Вздохнём, но скажем: да.
Силами присутствующих похлопали. («Шумные аплодисменты».) Гучков отошёл, сел, обвисли плечи. А к столу выдвинулся квадратный Милюков. («Шумные аплодисменты».)
– Мои партийные товарищи остаются в правительстве, так что, как видите, мы не хотели разорвать и покончить с ним. Я публично говорил, что могу уйти, только уступая силе. Но не предвидел, что придётся уйти, уступая желаниям моих товарищей. С чистой совестью могу сказать: не я ушёл, меня ушли.
С большой обидой. Но извечная слабость Милюкова – что он теряет контакт с чувствами слушателей, а всё – в теорию. Так и сейчас – длинно и безцветно. Почему была верна его внешняя политика. Почему неправы противники, желавшие революции и в ней. Никакой особой царской дипломатии не было (забыл свою же речь 1 ноября), и не надо было её менять, а только – солидарность с союзниками.
– Прежнее правительство не в состоянии было организовать страну для победы, и это явилось ближайшей причиной нашего участия в перевороте.
И – как он правильно вёл политику. Но – как «наши собственные изгнанники» принесли извне циммервальдские теории западных социалистов. И почему возник апрельский кризис. Правда, уличное движение в конце концов превратилось в овацию по адресу Временного правительства и моему лично.
Никакого чувства юмора, как всегда. И все мосты мировой политики подставлены лишь для того, чтоб оправдать личное поведение.
И как семь членов кабинета предали его. И, снова, как другие кадеты решили испробовать, нельзя ли нести тягость власти дальше. Создание такого кабинета есть и рискованная попытка, есть и положительный акт. И мы должны его поддержать.

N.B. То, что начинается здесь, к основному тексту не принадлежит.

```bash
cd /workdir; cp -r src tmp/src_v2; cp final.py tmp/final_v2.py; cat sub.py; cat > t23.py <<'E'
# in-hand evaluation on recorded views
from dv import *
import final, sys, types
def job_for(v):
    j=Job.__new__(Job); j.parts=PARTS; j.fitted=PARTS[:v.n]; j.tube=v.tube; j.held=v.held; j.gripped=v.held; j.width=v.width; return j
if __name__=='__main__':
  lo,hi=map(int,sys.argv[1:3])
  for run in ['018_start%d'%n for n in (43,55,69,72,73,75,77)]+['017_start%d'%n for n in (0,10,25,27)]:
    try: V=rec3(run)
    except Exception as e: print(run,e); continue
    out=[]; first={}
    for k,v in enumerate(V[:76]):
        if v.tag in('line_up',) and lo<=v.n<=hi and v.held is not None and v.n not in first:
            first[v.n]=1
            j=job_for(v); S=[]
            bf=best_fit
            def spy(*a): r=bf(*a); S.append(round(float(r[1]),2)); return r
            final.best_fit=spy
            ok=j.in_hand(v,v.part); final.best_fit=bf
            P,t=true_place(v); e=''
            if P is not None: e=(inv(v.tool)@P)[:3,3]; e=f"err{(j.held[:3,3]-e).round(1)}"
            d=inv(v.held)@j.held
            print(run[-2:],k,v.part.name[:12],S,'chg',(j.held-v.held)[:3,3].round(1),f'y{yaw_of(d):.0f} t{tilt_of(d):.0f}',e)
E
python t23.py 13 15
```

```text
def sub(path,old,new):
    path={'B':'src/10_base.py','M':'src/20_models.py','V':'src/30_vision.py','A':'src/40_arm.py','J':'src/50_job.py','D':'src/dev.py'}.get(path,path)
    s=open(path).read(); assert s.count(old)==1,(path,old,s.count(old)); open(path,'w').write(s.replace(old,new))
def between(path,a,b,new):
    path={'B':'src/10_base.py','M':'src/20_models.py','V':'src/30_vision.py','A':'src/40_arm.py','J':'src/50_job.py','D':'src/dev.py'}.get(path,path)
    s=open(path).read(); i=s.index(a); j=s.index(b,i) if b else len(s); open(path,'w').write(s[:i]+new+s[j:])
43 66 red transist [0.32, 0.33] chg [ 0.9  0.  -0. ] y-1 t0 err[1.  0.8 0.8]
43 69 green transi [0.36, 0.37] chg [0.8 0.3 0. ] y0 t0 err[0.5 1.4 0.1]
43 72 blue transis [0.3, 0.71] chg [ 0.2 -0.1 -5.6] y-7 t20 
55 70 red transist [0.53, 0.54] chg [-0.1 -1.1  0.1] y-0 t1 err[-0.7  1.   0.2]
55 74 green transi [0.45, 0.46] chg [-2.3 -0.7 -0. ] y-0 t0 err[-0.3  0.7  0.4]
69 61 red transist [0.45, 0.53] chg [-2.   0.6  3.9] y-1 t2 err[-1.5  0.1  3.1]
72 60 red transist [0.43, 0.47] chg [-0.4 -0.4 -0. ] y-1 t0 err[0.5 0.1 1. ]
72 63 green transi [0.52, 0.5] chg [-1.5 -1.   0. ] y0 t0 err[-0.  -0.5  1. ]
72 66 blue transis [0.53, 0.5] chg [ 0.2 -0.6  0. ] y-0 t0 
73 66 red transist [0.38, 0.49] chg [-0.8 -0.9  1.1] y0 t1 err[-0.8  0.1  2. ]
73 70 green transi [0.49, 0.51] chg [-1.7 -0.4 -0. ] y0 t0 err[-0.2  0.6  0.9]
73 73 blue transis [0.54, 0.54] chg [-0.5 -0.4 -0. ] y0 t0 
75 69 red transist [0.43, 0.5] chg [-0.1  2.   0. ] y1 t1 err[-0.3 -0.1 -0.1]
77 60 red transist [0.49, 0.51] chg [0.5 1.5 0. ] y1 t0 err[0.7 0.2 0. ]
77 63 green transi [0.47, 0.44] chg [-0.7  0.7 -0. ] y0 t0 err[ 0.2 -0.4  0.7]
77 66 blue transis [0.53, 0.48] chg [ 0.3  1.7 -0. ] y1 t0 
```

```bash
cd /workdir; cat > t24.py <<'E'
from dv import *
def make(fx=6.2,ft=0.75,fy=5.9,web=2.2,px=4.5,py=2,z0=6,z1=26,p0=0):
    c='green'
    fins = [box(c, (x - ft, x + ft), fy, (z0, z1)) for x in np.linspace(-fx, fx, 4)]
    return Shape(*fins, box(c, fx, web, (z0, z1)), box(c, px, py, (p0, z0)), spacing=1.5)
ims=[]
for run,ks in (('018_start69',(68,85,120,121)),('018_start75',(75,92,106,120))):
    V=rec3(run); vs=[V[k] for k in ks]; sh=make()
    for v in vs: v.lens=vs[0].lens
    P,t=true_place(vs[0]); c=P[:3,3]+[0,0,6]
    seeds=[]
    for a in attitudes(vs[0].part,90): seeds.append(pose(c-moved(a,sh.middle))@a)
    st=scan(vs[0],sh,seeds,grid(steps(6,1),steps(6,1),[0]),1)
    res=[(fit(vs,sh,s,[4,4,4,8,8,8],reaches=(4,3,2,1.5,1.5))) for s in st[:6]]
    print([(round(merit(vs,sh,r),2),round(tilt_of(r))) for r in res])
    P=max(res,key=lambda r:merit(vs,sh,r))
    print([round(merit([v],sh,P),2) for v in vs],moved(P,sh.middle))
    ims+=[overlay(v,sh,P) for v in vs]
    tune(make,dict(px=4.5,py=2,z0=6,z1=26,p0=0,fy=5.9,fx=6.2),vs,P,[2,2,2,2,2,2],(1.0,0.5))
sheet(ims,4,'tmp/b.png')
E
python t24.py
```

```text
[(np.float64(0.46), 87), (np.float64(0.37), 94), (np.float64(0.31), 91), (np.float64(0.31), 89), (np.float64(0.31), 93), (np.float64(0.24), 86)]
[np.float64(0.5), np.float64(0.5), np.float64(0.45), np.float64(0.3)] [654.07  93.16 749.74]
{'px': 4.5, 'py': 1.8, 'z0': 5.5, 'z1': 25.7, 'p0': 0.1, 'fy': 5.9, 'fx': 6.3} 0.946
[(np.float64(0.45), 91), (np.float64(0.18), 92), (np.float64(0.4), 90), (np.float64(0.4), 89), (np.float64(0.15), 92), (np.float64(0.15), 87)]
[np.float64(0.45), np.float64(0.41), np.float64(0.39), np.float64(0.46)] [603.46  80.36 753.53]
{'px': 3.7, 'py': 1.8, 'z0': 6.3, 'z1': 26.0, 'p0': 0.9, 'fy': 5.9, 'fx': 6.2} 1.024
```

И неужели этот растерянный профессор всего лишь полгода назад сотряс трон и общественность России? Это могло ему удаться только в жизни раз.
Тут слово взял Шульгин – и острым взглядом выщупывал свою слишком немногочисленную аудиторию: говорить ли в полную силу?
Понадеялся, наверно, на корреспондентов: они усердно строчили наперегонки.
– …Сказали солдатам: в окопах вы смотрите за офицерами, чтоб они не устроили контрреволюции, а с немцами мы справимся воззваниями. Но ответа на воззвания мы до сих пор не получили. Я позволю себе утверждать, что если на нашем фронте ещё некоторое время будет фактическое перемирие, а немцы будут невозбранно сражаться на Западе, – нашим союзникам придётся неумолимо порвать с нами.
И эту, весьма правдоподобную, картину описывает с увлечением, ввинчивая колющие шурупы, как он любит и умеет. У нас только и будет свету в окне, что немцы. Славянство станет удобрением для германской культуры.